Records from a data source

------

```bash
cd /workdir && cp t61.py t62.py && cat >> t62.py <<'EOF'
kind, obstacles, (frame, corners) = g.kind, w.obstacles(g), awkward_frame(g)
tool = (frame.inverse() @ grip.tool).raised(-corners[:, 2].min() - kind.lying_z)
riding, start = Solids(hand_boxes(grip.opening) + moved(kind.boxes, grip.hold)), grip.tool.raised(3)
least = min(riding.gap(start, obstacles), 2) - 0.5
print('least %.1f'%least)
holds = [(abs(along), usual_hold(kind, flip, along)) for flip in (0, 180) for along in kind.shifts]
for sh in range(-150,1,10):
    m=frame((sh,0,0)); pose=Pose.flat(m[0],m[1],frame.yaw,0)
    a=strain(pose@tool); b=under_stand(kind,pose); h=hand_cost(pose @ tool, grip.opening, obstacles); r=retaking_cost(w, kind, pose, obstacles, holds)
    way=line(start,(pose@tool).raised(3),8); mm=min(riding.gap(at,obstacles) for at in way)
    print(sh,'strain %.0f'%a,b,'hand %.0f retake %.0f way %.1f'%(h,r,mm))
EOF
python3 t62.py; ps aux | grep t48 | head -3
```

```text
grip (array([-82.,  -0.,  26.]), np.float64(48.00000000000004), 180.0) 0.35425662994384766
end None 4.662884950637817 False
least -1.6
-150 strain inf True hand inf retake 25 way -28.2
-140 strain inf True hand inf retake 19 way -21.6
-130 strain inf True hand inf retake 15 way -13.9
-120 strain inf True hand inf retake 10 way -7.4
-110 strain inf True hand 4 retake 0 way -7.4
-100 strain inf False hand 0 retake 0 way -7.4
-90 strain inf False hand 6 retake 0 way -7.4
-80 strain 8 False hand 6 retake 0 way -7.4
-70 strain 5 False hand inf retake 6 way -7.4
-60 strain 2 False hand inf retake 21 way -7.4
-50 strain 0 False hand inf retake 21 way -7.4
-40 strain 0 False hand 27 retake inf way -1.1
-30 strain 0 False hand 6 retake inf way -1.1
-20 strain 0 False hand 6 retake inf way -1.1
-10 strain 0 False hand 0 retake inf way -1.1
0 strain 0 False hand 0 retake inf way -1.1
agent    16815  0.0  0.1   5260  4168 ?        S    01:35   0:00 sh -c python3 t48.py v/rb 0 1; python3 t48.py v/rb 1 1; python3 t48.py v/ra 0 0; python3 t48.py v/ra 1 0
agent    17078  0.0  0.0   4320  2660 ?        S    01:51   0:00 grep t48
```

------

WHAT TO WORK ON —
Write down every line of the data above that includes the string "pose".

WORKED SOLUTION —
    m=frame((sh,0,0)); pose=Pose.flat(m[0],m[1],frame.yaw,0)
    a=strain(pose@tool); b=under_stand(kind,pose); h=hand_cost(pose @ tool, grip.opening, obstacles); r=retaking_cost(w, kind, pose, obstacles, holds)
    way=line(start,(pose@tool).raised(3),8); mm=min(riding.gap(at,obstacles) for at in way)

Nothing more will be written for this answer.